Manuel de Falla y Matheu, è stato un grande un compositore spagnolo, esponente dell’impressionismo musicale
Il nome di Manuel De Falla è ben noto ai fiorentini, i quali hanno più volte avuto occasione di apprezzarne le composizioni da camera e, nei concerti sinfonici, le suites tratte dai suoi balletti; ovunque egli è considerato come il più significativo rappresentante della Spagna musicale contemporanea, come uno fra i più puri ed eletti artisti della nostra epoca. Nato a Cadice nel 1876, egli studiò a Madrid sotto la guida di Pedrelli, seguendo l’esempio del suo grande maestro e dei suoi maggiori predecessori Albeniz e Granados egli ricondusse la sua arte alle pure fonti della musica popolare spagnola, e da questa derivò gli aspetti fondamentali della sua personalità.
Dal 1907 al 1914 visse a Parigi, ove al contatto della musica francese (particolarmente di Debussy e Ravel), la sua arte si andò notevolmente raffinando, specialmente dal lato armonico, e si liberò dalle ridondanze esteriori e retoriche che ancora gravavano sulle musiche dei suoi predecessori. Frattanto giungeva e trionfava a Parigi la compagnia dei Balli Russi, diretti da Serge de Diaghilew, e questi diedero nuovo impulso e nuovo orientamento alla sua visione teatrale.

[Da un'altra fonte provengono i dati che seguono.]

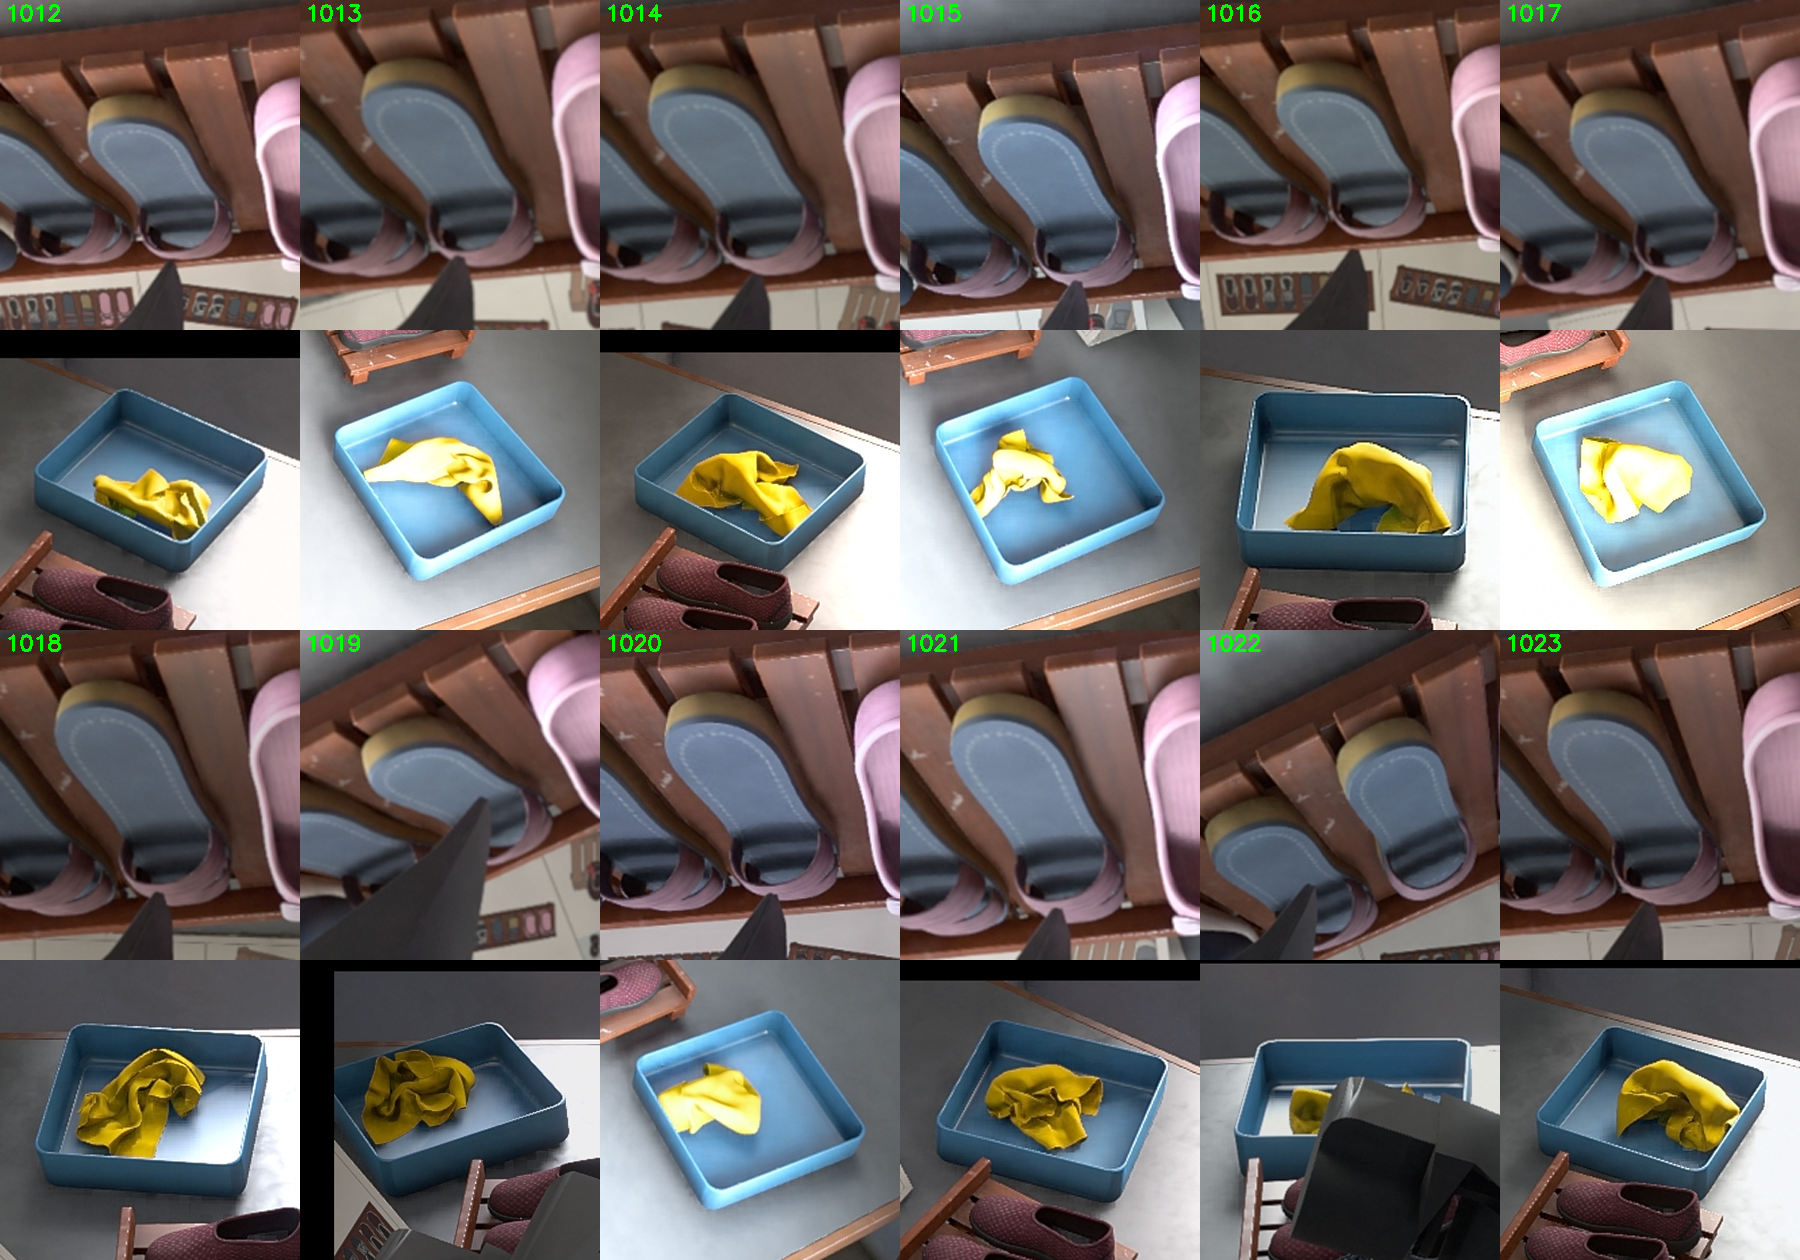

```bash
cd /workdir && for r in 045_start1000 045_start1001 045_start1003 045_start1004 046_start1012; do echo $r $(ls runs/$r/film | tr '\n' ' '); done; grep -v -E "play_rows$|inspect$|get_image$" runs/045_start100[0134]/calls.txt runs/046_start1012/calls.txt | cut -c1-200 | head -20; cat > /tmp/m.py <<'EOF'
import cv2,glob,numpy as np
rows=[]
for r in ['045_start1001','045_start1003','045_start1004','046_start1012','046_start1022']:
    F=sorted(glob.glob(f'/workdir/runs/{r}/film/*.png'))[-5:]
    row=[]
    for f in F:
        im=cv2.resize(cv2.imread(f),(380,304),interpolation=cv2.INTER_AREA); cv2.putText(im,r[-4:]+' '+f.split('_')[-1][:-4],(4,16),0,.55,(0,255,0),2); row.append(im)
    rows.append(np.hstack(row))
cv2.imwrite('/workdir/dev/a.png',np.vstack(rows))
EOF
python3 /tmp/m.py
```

Tornato in patria nel 1915, egli si stabilì a Granada, ove dimora abitualmente, in un piccolo eremo sulla collina dell’ Alhambra, lavorando nel più austero raccoglimento. Non molto numerosa è, relativamente, la sua produzione; una diecina di liriche, pochi pezzi per pianoforte, un concerto per pianoforte e orchestra, Notti nei giardini di Spagna, un altro Concerto per clavicembalo e sette strumenti; un’opera in due atti: La vita breve, due balletti Il cappello a tre punte e El amor brujo, ed una rappresentazione per burattini El retablo de Maese Pedro; tali le sue opere, almeno quelle edite e conosciute.
Ma se in quantita non è sovrabbondante, la qualità (ed è quella che più conta) è sempre superiore: non c’è, si può dire, in tutta la produzione di De Falla, una pagina che si possa dimenticare o scartare, un lavoro che non dimostri la raffinata sensibilità dell’artista e la sicura maestria dell’artefice. Particolarmente notevole è la sua evoluzione nel campo teatrale. La vita breve (l’opera che vent’anni dopo la prima rappresentazione a Parigi, è stata recentemente accolta, come una novità, alla Scala di Milano...) non appare ancora completamente significativo, e, a parte il valore pittoresco delle danze e di qualche pagina descrittiva reca le tracce del melodramma francese predebussiano (tipo Massenet), perfetti si possono invece considerare, nell’espressione musicale e scenica, i due balletti: Il cappello a tre punte (tratto da una graziosa novella di Pedro de Alarcon) evoca, attraverso una vicenda giocosa, i fasti e lo spirito della Spagna settecentesca; l’altro El Amor brujo ci conduce, attraverso una bizzarra storia di amori e di superstizioni, ne” Spagna, misteriosa dei Gitani.
Tale era, fino al 1923, la produzione teatrale di De Falla; e chi avesse voluto, a quell’epoca, tentarne una definizione (come io feci appunto nel primo studio che, in qull’anno, scrissi sull’argomento) avrebbe potuto chiamarlo lo stilizzatore dell’elemento popolare spagnuolo. Ma da allora un nuovo aspetto è apparso nell’arte sua: lo studio de clavicembalisti spagnuoli, contemporanei e successori di Domenico Scarlatti (lo stesso Scarlatti visse, com’è noto, lungamente alla Corte di Spagna, - se dobbiamo credere alle recenti ricerche di Joachim Nin avrebbe assimilato ritmi e movenze della musica spagnuola) lo ha condotto ad una nuova concezione, ancor più sintetica e raffinata e, sotto un certo aspetto, arcaicizzante: frutto di tale orientamento sono il Concerto per clavicembalo (eseguito anche a Siena nel Festival Internazionale del 1928) e El retablo de Maese Pedro, dove pure il clavicembalo ha, nel tessuto strumentale, una parte importante.
Non si deve intendere quest’orientamento di De Falla alla stregua di quel neo-classicismo che ha infestato in questi ultimi anni la musica contemporanea, ricalcando troppo spesso freddamente schemi, ritmi e figurazioni melodiche di opere sei-settecentesche: l’arte di De Falla si muove, anche in questa nuova e più ristretta cornice, in piena libertà di fantasia.